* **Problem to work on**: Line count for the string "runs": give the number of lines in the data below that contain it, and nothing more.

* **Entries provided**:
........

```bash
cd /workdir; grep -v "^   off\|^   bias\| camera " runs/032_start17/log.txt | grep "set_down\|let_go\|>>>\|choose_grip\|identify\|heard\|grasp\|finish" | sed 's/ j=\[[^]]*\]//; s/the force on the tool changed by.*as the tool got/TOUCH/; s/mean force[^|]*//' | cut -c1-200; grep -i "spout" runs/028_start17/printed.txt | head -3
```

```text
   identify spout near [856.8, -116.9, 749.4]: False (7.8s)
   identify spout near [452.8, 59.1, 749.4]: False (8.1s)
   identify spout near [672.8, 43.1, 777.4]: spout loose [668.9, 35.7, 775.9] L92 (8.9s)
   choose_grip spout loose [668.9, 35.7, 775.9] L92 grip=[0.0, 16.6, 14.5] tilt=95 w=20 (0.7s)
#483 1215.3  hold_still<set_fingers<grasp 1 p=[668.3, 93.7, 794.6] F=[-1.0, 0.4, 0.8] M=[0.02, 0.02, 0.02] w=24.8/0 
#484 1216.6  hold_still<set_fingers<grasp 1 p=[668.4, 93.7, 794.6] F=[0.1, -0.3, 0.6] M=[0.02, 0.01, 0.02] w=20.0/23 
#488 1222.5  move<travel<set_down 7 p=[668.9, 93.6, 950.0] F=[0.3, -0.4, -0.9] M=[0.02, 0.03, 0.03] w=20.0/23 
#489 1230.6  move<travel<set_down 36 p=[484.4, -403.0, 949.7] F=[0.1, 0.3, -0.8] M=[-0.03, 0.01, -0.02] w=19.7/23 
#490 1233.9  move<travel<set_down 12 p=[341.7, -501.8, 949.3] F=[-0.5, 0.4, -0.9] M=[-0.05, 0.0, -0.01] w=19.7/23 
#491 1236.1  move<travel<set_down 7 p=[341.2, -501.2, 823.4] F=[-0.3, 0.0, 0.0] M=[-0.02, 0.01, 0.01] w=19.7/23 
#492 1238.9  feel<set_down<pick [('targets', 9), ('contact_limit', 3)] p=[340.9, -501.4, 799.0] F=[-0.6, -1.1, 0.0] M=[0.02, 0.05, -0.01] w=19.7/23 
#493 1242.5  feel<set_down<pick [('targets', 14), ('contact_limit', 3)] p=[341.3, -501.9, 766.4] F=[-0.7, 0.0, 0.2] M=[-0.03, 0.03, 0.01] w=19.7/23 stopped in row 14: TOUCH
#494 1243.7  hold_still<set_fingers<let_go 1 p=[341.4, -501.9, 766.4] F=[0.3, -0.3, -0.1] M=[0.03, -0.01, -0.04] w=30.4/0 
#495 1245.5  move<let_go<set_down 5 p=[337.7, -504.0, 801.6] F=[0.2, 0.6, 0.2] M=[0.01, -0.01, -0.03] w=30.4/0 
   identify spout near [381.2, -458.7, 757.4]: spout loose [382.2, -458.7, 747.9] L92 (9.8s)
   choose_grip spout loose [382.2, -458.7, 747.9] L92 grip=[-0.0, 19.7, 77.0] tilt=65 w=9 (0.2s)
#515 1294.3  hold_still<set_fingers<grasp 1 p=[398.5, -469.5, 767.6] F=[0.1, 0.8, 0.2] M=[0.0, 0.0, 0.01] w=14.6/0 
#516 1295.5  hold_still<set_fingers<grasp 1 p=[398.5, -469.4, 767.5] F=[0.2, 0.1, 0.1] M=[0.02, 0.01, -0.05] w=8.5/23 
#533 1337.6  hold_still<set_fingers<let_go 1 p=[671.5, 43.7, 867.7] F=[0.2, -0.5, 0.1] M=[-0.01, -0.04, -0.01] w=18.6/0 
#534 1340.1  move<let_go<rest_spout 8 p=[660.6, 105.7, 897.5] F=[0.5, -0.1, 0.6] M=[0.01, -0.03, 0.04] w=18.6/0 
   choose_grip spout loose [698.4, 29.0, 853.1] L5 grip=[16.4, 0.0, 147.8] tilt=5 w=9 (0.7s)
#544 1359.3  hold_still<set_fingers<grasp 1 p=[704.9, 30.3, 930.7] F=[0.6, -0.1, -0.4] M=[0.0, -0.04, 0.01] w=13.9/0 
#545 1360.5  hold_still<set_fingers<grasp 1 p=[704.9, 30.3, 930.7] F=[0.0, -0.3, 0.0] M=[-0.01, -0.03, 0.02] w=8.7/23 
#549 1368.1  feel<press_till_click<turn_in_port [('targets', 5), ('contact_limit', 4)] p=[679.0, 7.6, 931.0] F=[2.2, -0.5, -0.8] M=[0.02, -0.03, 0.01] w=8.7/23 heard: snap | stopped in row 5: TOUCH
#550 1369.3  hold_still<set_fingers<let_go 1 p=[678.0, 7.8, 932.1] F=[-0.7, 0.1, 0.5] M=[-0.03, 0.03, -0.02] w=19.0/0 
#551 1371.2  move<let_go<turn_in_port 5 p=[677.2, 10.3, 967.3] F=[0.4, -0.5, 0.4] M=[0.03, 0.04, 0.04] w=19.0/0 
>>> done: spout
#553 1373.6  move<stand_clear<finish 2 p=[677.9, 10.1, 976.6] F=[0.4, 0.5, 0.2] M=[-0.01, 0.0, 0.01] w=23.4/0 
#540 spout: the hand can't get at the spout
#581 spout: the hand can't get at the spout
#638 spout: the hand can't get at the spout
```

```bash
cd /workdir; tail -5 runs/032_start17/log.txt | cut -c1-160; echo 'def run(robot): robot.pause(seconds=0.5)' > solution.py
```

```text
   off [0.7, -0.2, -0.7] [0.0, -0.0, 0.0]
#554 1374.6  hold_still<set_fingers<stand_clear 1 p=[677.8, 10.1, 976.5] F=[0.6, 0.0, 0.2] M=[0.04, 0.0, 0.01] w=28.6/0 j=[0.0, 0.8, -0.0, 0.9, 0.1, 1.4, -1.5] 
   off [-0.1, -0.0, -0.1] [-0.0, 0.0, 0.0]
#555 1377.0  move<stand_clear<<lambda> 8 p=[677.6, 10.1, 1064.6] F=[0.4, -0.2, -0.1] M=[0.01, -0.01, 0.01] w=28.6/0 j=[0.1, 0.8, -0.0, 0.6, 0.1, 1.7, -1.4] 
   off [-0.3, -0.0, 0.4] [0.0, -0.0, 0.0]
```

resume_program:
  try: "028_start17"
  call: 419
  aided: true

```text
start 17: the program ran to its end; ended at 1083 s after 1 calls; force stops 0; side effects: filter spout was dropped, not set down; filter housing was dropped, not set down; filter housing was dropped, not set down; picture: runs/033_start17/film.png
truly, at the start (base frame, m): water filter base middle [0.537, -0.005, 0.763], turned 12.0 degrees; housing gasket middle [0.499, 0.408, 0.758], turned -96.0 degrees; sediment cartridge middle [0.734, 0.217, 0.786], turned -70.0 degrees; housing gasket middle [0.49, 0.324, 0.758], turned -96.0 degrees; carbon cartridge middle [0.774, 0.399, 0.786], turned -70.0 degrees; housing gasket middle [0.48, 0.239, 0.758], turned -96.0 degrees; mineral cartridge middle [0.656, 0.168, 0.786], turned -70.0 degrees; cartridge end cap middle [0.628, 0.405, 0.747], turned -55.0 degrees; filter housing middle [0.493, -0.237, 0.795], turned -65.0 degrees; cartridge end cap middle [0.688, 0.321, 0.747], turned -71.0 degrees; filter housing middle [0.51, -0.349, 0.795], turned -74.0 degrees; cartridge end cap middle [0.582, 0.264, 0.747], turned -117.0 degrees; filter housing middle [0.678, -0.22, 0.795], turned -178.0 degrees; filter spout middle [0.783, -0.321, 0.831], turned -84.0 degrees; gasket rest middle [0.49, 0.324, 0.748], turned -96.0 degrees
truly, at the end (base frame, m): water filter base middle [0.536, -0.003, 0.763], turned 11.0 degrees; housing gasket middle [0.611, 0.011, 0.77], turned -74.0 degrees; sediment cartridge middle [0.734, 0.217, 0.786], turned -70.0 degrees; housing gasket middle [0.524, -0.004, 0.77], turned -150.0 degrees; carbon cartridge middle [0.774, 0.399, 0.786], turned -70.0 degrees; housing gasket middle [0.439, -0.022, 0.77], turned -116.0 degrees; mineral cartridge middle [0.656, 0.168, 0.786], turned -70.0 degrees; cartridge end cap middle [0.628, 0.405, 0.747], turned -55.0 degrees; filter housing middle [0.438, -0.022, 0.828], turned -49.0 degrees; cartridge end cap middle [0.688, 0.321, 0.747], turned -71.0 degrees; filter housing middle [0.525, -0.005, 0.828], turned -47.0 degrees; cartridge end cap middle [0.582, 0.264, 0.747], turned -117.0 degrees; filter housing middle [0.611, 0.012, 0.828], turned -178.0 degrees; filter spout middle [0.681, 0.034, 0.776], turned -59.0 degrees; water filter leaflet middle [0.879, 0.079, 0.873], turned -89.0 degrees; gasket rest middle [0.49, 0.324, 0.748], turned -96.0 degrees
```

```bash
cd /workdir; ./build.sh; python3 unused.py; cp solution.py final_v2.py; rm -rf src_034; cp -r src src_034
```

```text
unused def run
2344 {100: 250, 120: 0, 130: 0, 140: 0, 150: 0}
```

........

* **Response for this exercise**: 3